You should respond in writing within fifteen (15) working days from your receipt of this letter. Your response should outline the specific things that you are doing to correct these violations. You may wish to include in your response documentation such as HACCP and verification records, or other useful information that would assist us in evaluating your corrections. If you cannot complete all corrections before you respond, you should explain the reason for your delay and stated when you will correct any remaining violations.
Section 743 of the Act [21 U.S.C § 379j-31] authorizes FDA to assess and collect fees to cover FDA’s costs for certain activities, including re-inspection-related costs. A re-inspection is one or more inspections conducted subsequent to an inspection that identified a noncompliance materially related to food safety requirement of the Act, specifically to determine whether compliance has been achieved. Re-inspection related costs means all expenses, including administrative expense incurred in connection with FDA’s arranging, conducting and evaluating the results of the re-inspection assessing and collecting the re-inspection fees [21 U.S.C § 379j-31(a)(2)(B)]. The inspection noted in this letter identified noncompliance materially related to a food safety requirement of the Act. Accordingly, FDA may assess fees to cover any re-inspection-related cost.

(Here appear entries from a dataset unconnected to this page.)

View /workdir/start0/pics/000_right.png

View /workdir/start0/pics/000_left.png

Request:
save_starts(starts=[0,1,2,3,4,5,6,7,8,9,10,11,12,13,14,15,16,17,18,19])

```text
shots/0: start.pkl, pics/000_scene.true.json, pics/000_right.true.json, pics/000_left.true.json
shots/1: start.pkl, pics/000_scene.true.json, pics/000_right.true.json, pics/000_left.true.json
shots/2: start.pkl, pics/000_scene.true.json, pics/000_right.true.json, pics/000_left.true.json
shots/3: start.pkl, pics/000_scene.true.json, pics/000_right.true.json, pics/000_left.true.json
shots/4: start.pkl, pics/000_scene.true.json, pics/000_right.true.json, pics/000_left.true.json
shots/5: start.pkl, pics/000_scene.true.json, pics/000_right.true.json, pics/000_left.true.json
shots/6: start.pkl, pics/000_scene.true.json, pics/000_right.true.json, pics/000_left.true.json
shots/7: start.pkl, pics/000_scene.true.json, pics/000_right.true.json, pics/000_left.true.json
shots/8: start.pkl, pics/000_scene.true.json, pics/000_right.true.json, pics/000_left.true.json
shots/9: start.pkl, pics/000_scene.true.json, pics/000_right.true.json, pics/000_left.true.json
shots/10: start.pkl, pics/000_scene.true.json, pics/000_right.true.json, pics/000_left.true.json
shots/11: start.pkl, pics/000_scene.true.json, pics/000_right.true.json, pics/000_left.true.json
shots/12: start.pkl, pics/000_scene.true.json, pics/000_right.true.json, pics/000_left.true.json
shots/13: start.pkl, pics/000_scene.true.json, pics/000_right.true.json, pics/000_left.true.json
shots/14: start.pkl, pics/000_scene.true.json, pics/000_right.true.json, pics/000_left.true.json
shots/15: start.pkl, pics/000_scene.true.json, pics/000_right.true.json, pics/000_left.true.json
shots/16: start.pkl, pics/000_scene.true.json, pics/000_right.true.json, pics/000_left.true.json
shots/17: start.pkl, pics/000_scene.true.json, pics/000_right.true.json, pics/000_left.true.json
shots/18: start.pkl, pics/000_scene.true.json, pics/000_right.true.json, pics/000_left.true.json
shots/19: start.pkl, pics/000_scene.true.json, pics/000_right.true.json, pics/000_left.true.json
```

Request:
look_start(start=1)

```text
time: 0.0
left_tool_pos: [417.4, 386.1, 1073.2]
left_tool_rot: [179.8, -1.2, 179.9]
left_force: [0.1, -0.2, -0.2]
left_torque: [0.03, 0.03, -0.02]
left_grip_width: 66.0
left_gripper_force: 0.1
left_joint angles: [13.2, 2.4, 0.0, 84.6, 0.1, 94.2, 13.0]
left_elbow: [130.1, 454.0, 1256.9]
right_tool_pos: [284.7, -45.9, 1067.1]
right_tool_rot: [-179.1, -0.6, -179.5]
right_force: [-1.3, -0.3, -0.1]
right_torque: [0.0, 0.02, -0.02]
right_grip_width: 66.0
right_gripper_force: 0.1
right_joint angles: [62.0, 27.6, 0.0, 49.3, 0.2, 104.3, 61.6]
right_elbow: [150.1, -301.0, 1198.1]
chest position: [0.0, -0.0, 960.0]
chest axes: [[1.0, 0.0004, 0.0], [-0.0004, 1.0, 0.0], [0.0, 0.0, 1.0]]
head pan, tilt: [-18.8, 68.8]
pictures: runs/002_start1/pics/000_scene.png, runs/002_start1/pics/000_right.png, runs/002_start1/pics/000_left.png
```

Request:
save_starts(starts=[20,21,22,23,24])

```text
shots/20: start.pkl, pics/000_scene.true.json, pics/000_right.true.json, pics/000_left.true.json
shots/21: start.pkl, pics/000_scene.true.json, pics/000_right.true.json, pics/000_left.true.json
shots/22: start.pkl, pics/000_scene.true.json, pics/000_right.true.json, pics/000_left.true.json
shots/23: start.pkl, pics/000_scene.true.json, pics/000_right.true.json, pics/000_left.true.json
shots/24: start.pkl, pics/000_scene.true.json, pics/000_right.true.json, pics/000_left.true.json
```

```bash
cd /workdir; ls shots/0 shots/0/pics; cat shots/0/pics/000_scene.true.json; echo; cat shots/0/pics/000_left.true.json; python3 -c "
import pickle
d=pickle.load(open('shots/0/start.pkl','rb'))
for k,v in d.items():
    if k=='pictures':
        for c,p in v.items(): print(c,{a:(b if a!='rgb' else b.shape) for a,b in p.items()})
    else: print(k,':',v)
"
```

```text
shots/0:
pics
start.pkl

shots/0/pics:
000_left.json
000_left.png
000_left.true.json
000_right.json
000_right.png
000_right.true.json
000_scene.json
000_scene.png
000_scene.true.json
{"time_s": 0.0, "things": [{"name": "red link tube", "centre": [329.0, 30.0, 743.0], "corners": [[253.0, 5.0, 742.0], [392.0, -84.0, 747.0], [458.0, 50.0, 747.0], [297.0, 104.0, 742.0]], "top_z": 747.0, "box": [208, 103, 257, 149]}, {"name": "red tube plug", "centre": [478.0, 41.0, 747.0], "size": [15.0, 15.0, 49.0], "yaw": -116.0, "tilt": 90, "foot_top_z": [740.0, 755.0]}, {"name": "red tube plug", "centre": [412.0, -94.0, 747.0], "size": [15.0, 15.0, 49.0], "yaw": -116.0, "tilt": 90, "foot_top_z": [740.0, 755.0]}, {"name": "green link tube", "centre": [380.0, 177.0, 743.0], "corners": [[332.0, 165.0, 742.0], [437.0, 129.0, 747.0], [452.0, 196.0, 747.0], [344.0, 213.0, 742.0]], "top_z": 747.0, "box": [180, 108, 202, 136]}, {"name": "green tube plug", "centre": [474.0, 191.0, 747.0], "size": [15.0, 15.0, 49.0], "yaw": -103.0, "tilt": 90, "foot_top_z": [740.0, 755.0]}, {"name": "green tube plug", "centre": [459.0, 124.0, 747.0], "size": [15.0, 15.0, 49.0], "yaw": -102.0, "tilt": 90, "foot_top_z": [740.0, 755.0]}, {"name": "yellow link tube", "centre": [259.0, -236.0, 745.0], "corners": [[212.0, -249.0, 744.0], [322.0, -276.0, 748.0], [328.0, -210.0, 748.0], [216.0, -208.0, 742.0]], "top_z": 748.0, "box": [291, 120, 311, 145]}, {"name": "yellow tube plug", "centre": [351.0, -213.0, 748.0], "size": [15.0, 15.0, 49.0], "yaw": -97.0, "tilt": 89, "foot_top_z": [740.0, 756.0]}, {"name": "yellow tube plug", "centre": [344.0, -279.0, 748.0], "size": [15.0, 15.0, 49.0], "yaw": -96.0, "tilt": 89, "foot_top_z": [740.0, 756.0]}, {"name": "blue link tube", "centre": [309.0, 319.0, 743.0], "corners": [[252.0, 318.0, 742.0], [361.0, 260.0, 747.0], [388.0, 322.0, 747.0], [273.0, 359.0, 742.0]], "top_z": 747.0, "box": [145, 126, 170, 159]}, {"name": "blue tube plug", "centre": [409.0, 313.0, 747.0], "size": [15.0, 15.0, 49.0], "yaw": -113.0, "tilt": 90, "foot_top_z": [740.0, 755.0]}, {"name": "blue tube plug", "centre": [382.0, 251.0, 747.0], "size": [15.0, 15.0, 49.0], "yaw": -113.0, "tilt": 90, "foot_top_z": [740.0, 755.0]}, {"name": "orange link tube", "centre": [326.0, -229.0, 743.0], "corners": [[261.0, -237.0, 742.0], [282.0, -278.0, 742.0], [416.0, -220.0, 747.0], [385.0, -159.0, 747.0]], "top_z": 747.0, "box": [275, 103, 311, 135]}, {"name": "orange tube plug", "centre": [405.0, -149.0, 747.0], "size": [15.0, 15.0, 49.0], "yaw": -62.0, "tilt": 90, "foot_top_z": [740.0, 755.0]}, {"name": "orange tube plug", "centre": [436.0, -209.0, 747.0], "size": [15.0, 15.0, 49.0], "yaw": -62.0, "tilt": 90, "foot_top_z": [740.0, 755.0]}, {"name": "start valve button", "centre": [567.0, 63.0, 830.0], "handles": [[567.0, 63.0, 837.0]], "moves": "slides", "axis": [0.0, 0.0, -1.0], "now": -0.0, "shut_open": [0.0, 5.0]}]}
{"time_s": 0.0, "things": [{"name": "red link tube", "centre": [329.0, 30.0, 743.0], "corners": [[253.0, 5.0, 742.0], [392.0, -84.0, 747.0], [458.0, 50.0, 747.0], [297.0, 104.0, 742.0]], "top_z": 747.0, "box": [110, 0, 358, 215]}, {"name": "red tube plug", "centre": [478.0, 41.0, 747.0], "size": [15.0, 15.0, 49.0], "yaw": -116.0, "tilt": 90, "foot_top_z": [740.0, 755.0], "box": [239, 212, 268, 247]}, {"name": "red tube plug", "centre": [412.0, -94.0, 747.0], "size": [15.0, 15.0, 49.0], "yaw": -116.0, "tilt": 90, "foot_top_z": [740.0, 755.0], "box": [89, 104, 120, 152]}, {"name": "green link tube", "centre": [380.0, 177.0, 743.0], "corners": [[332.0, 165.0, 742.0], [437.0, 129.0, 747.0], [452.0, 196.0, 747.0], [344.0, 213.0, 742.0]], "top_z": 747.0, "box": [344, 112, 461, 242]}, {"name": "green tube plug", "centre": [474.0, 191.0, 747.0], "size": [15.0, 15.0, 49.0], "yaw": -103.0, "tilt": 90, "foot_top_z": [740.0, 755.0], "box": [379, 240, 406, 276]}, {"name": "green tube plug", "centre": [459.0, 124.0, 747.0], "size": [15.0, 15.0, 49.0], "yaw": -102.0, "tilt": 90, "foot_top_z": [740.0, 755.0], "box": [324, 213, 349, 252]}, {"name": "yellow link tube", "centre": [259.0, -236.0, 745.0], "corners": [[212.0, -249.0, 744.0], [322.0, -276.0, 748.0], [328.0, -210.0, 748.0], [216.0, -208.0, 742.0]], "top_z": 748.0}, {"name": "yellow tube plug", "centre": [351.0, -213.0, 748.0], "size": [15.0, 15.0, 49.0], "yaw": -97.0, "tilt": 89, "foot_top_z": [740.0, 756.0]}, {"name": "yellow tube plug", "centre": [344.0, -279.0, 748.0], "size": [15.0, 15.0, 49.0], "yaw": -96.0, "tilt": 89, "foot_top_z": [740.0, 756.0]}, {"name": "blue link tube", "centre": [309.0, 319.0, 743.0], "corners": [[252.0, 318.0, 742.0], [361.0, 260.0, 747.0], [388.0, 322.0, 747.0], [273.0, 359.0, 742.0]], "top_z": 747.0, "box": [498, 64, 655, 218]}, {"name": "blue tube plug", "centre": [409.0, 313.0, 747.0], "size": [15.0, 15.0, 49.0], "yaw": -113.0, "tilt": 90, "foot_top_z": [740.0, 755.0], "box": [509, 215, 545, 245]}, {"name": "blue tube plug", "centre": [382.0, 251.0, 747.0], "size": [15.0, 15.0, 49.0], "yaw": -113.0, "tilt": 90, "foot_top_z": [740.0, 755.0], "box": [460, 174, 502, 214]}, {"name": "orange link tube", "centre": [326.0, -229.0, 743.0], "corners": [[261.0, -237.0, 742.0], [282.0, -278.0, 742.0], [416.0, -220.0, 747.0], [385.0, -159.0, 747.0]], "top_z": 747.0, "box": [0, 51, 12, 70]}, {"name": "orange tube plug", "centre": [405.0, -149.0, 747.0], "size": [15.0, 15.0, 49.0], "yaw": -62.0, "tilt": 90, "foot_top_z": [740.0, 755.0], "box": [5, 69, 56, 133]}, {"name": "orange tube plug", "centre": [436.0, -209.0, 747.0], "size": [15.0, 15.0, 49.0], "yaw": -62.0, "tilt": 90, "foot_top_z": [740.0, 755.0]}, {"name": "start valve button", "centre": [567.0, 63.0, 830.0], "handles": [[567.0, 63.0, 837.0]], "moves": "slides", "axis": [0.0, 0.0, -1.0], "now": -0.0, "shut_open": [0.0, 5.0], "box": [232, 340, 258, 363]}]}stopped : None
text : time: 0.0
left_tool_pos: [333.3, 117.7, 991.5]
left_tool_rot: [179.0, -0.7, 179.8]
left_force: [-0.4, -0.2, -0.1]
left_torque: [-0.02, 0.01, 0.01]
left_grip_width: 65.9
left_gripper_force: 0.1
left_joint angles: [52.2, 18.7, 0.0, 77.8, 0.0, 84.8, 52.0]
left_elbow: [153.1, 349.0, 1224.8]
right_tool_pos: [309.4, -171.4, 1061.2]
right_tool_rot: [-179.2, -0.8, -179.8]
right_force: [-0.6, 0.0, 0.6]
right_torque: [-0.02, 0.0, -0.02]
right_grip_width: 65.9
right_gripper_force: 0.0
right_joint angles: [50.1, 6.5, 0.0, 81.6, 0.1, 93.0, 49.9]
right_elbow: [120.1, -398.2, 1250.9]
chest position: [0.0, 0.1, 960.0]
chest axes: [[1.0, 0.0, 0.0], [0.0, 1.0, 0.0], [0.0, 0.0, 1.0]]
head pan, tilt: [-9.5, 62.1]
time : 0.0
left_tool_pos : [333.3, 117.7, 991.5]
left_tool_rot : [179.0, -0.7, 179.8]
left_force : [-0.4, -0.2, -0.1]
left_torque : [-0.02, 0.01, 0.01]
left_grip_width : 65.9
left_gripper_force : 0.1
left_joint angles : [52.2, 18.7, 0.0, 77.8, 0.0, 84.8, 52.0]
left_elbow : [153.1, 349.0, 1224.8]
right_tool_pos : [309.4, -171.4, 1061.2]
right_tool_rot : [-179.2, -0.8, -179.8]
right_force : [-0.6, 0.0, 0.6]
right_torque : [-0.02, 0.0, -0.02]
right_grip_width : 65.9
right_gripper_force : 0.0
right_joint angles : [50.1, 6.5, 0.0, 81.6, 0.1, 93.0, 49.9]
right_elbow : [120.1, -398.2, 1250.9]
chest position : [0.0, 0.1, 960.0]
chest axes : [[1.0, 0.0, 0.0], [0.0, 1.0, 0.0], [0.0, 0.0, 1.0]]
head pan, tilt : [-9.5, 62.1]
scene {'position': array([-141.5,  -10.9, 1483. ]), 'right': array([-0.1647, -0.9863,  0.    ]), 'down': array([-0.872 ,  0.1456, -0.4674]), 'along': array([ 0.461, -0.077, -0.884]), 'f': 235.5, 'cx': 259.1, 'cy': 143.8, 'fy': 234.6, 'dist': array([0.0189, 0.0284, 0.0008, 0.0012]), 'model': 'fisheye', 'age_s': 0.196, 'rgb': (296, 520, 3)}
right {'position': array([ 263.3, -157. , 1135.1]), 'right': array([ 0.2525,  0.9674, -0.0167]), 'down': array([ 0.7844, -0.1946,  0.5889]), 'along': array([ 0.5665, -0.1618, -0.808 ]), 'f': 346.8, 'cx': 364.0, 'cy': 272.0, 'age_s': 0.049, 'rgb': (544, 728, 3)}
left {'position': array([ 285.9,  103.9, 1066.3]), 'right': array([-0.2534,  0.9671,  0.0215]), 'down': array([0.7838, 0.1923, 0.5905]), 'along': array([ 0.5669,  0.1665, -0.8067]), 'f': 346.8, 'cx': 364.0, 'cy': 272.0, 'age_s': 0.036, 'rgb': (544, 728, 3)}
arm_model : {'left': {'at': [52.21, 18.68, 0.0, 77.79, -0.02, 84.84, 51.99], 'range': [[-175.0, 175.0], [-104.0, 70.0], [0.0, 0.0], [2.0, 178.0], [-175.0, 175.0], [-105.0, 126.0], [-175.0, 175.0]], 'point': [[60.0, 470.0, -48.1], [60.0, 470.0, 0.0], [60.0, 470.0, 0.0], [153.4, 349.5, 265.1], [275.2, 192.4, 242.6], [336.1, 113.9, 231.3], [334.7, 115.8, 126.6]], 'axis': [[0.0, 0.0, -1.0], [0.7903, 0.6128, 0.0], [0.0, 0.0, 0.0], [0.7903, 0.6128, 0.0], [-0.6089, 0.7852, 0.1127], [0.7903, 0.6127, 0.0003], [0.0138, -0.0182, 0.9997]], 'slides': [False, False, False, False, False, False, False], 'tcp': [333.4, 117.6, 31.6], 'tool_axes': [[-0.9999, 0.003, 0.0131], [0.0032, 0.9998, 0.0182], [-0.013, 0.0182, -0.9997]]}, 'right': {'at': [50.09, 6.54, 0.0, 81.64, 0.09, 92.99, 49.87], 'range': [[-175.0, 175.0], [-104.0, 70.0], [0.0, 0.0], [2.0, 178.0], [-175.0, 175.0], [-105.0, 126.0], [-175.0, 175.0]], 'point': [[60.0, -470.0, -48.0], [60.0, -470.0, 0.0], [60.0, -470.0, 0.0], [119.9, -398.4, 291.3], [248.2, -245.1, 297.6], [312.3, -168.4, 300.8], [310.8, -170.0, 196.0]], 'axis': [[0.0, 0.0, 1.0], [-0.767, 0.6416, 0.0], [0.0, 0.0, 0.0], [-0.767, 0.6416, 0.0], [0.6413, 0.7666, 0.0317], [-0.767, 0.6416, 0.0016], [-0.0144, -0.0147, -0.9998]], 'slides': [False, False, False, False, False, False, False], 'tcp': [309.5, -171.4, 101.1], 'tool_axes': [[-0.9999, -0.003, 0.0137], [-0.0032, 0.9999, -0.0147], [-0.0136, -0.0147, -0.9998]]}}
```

This letter may not list all the violations at your facility. You are responsible for ensuring that your processing plant operates in compliance with the FD&C Act, and the seafood HACCP regulation (21 CFR Part 123) and Current Good Manufacturing Practice regulation, (21 CFR Part 110). You also have a responsibility to use procedures to prevent further violations of the Act and all applicable regulations.
Please send your reply to the Food and Drug Administration,
Lawton W. Lum,
Director of Compliance
1431 Harbor Bay Parkway
Alameda, CA 94502
Please reference CMS # 107332
If you have questions regarding this letter, please contact Tammy Hancock at 510-337-6737.